Zonder hier een waardeoordeel over te geven, is wel duidelijk dat het probleem van gevaarlijke stoffen door beide artsen geheel anders wordt ingeschat. Het zou in dit geval erg interessant zijn om als arbeidshygiënist en bedrijfsarts eens samen een ronde over de werkplek te lopen en elkaars ervaringen en visies te delen. Een iets minder tijdrovende variant van deze excursie heeft Volandis inmiddels voor de Afbouwsector ontwikkeld: gesprekskaarten voor de bedrijfsarts. Op deze kaart kan de bedrijfsarts tijdens het PAGO zien welke risico’s er bij welk beroep binnen de Afbouw spelen.[3]
Maar is dat nu nodig? Dat multidisciplinaire gedoe? Ja, zeker. Want we hebben nu eenmaal allemaal onze expertise en, onontkoombaar, dus ook onze blinde vlekken. En dat is alleen op te lossen door met elkaar te praten en van elkaar te leren. Wat zou het bijvoorbeeld goed zijn als een arbeidshygiënist eens vaker met een veiligheidskundige in gesprek ging om dan ineens te beseffen dat wij arbeidshygiënisten alles in zesvoud willen meten terwijl een veiligheidskundige met een simpele vuistregel soms even veel bereikt. En andersom, veiligheidskundigen mogen best leren dat er in de wereld ook nog zoiets als nuance bestaat. Hoe dan ook, laten we die kruisbestuiving vooral stimuleren.
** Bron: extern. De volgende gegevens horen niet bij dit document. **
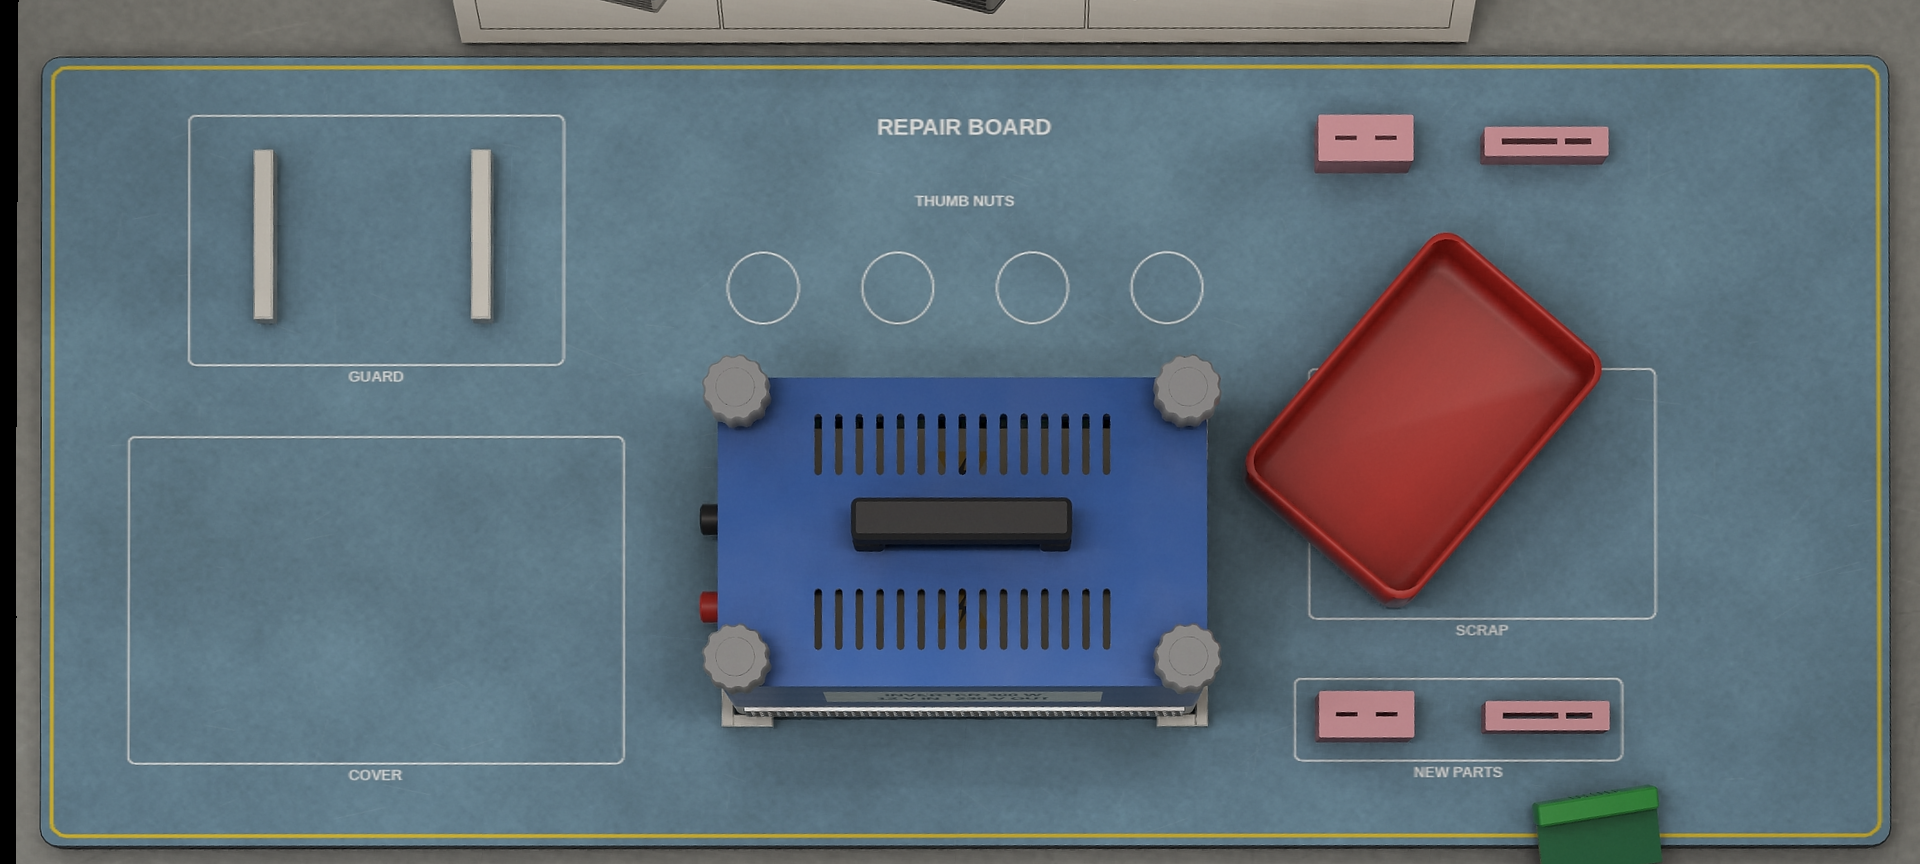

Gelukkig zien we dat dat vanuit de beroepsverenigingen steeds meer gedaan wordt. De NVAB[4] en de NVvA hebben samen de Leidraad PMO van werkenden bij blootstelling aan gevaarlijke stoffen ontwikkeld. En de NVVK heeft de NVvA benaderd of er gezamenlijk een praktische tool kan worden ontwikkeld om het MKB bouwbedrijf te helpen met gevaarlijke stoffen om te gaan. En zie daar, de samenwerking waar onze scriptie uit voortkomt. Want onze aanbevelingen in het volgende hoofdstuk dienen als input voor deze tool. Onze scriptie mag best uniek blijven, maar laat die samenwerking maar gemeengoed worden.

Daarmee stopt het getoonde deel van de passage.